PLTSa dianggap sebagai sebuah proyek teknologi pengolah sampah yang ramah lingkungan dan dinilai bisa mengatasi permasalahan karena mampu mengurangi timbunan sampah dalam jumlah signifikan dan waktu yang relatif cepat. PLTSa juga termasuk ke dalam pembangkit listrik yang menggunakan energi baru terbarukan (EBT), sehingga PLTSa dapat turut mengurangi ketergantungan akan energi fosil serta mendukung upaya konservasi energi. Selain itu, dalam jangka panjang, PLTSa juga dinilai mampu untuk mengurangi emisi gas rumah kaca melalui pengelolaan sampah yang dilakukan. Hal ini dikarenakan sisa dari sampah organik yang ditimbun sebelumnya menghasilkan gas metana (CH4) yang merupakan gas rumah kaca, sehingga proyek PLTSa dimungkinkan untuk dapat mengurangi emisi gas rumah kaca tersebut.
Di sisi lain, PLTSa juga menghadapi berbagai tantangan dalam pengembangannya serta menuai berbagai reaksi sosial dari masyarakat. Tantangan yang dihadapi ialah ketidakseragaman pemberian Biaya Layanan Pengolah Sampah (BPLS) pada tiap daerah, minimnya alokasi Anggaran Pendapatan dan Belanja Daerah (APBD) untuk kebersihan dan pengelolaan sampah, serta tingginya modal awal. Pembiayaan dalam PLTSa harus sangat diperhitungkan karena proyek PLTSa ini mencakup dua komponen, yaitu pengolahan sampah dan pembangkit listrik. Sebagai contoh, biaya pre-treatment dibutuhkan jika pemilahan antara sampah organik dan anorganik pada sumbernya belum dilakukan.
Masalah lainnya yaitu banyaknya sampah rumah tangga di Indonesia yang bersifat basah, dengan nilai kalori yang rendah, sehingga harus diberikan perlakuan khusus untuk mengatasi masalah tersebut. Cara untuk mengatasinya yaitu dengan mengeringkan sampah basah terlebih dahulu dan melakukan proses pemampatan sebelum proses pembakaran dilakukan.
Sementara itu, reaksi sosial yang umumnya terjadi ialah penolakan dari masyarakat yang khawatir apabila PLTSa ini justru mencemari lingkungan akibat emisi gas berbahaya, bau, maupun air limbah yang dikeluarkan dari PLTSa tersebut. Penolakan juga muncul karena kekhawatiran bahwasanya PLTSa ini bisa memutus roda perekonomian masyarakat yang selama ini menggantungkan hidupnya dari sampah yang ada di TPA.

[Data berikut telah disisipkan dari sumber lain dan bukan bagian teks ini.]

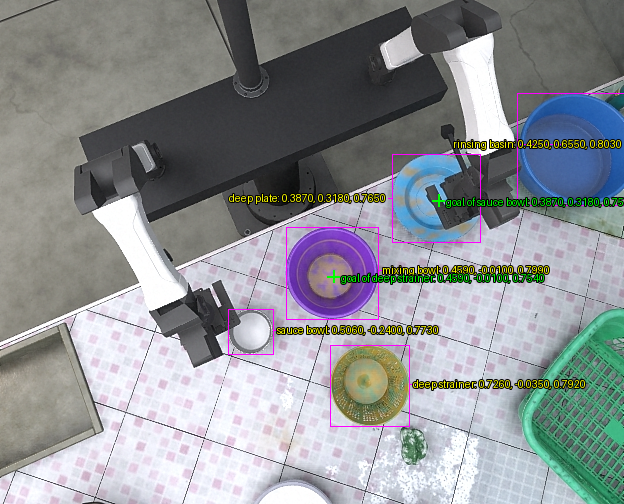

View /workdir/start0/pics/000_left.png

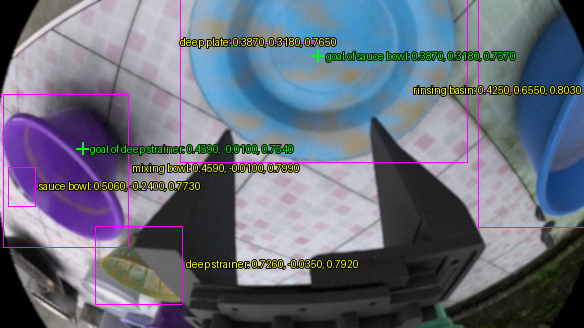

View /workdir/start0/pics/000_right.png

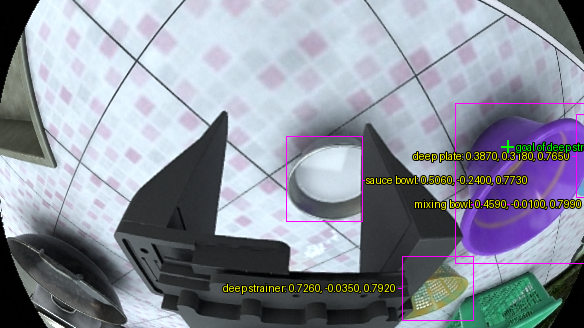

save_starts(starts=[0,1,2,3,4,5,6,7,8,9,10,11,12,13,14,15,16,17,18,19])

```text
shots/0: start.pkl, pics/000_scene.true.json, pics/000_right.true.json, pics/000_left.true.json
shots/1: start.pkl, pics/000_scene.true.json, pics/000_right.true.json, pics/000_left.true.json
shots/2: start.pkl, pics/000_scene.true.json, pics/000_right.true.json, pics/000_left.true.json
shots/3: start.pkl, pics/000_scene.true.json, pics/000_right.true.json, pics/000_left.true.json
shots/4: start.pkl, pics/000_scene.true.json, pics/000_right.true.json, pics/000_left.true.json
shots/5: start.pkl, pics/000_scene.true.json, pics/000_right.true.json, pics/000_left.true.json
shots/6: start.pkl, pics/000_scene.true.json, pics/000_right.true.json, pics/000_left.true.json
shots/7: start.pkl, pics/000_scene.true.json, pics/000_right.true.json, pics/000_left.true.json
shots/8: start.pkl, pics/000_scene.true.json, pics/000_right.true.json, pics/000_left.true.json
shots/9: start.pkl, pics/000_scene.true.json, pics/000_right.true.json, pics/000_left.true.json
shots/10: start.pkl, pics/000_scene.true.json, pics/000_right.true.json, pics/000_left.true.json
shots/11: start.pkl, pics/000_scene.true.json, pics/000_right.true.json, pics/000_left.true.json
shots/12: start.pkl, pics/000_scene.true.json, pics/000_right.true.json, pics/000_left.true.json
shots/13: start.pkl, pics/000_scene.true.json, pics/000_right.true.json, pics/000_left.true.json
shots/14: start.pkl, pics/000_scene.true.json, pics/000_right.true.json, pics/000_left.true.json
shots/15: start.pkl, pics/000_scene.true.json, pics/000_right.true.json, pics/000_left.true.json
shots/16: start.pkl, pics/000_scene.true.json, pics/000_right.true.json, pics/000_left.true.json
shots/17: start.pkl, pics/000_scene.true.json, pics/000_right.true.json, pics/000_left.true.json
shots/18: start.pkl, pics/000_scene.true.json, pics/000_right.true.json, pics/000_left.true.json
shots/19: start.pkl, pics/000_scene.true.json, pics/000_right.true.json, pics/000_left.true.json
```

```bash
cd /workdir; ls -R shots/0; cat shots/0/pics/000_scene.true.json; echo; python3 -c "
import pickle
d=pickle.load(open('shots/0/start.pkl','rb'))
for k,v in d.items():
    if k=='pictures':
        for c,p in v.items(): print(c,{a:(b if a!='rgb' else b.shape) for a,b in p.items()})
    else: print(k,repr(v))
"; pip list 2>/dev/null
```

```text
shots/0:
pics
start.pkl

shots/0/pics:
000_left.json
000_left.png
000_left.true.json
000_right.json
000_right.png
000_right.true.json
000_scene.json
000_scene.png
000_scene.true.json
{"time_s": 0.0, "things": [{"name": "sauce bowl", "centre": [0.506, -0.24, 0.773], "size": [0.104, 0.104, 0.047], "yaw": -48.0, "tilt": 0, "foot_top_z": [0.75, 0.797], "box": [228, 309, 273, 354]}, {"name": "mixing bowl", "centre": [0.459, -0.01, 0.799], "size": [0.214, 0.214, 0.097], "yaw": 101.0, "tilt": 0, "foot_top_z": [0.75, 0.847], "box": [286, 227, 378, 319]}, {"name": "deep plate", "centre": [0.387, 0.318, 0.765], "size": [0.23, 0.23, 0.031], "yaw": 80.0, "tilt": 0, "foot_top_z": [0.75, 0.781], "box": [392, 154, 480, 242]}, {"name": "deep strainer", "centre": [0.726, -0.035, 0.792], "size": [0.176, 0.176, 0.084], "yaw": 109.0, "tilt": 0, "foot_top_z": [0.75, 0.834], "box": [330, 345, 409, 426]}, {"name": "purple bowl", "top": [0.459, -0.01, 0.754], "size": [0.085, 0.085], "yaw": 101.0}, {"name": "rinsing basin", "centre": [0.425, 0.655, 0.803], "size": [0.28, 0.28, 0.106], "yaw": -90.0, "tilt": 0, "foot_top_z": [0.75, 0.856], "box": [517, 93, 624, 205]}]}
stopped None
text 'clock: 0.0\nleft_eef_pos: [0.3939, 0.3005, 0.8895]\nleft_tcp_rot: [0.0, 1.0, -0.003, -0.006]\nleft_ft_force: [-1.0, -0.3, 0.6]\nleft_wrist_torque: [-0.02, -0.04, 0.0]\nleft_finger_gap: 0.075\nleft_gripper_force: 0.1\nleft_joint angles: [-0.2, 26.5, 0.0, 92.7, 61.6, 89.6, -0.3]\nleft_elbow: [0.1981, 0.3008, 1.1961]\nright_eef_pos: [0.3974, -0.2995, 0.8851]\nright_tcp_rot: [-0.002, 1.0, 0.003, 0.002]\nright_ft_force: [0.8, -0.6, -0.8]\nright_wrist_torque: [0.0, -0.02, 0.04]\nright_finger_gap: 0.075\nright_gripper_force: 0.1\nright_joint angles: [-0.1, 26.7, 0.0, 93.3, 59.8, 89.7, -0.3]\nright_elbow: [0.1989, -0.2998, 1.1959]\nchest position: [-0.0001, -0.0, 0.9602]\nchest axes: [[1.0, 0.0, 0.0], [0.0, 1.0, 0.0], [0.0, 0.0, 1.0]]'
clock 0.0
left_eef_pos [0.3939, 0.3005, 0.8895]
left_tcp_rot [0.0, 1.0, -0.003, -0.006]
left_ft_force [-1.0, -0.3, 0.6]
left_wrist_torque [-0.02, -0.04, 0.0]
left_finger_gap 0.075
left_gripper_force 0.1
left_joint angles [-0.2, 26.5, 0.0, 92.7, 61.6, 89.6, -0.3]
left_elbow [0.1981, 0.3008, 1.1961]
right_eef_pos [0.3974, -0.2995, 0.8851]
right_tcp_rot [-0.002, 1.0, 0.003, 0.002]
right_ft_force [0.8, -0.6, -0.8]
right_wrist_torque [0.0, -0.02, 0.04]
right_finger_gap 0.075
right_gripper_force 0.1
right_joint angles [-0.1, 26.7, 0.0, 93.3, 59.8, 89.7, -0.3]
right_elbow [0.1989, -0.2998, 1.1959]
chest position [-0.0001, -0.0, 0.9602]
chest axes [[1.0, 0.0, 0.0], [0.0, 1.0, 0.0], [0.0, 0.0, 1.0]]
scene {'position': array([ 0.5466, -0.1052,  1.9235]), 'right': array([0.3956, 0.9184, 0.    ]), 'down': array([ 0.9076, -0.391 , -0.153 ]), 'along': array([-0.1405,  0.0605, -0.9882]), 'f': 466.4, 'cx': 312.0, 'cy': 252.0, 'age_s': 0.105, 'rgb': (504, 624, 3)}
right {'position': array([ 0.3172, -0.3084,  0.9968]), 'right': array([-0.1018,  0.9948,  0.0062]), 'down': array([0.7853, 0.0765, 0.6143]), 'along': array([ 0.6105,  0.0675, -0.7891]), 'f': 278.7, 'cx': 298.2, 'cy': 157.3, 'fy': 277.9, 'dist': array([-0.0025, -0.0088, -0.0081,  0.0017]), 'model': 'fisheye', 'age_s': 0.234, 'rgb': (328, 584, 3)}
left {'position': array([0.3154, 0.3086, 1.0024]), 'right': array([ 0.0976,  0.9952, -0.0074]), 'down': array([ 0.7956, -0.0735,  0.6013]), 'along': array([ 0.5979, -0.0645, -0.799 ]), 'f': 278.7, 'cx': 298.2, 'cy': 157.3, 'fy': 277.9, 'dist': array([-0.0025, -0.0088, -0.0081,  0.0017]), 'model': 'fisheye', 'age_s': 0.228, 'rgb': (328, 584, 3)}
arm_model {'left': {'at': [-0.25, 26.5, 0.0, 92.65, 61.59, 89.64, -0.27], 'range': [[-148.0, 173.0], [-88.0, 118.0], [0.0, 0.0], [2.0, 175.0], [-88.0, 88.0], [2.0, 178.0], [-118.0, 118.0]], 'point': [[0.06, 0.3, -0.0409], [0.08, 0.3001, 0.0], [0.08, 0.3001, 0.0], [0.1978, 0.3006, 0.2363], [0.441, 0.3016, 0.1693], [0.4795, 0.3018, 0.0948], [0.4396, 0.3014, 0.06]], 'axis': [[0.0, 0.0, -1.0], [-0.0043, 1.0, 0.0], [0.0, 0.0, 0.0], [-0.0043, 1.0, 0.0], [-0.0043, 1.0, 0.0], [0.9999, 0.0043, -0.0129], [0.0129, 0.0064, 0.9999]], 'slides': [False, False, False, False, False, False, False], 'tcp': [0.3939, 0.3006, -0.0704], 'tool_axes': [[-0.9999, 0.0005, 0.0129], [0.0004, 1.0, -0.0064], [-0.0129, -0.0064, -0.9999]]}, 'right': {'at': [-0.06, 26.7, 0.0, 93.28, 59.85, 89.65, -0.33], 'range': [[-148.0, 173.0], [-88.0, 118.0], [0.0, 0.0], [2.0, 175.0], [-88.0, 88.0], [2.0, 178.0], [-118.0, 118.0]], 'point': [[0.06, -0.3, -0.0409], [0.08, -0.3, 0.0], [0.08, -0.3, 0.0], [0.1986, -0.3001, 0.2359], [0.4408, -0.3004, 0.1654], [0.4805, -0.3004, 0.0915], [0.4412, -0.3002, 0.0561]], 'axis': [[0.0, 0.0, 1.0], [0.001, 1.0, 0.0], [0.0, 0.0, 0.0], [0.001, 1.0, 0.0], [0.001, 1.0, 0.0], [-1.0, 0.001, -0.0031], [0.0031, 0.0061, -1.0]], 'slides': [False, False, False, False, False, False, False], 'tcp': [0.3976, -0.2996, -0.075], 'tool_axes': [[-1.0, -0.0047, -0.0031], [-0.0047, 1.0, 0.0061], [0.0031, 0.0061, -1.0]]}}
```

Jika ditinjau lebih lanjut, tidak semua aspek dalam pembangkit listrik jenis ini bersifat menguntungkan. Beberapa kendala justru terjadi seiring dengan proses pengoperasiannya. Proses pembakaran itu sendiri tidak dapat dipisahkan dari lepasnya bahan berbahaya yang dapat mencemari udara serta dihasilkannya sisa abu pembakaran yang berbahaya bagi lingkungan. Lantas, bagaimana upaya yang perlu dilakukan untuk mengatasi hal ini?
Dalam proses pembakaran sampah yang dilakukan, teknologi pembakaran yang digunakan harus efektif dan tidak menimbulkan pencemaran lingkungan. Polutan yang lepas ke udara juga akan dikendalikan dengan dilakukannya penyaringan mendalam agar asap yang lepas ke udara sesuai dengan standar baku mutu emisi gas buangan.
Sisa lain dari pembakaran sampah yaitu abu yang tergolong dalam limbah bahan berbahaya dan racun (B3). Oleh karena residu tersebut dianggap berbahaya, maka daur ulang harus dilakukan. Abu hasil pembakaran dapat diolah menjadi berbagai bahan bangunan seperti batako.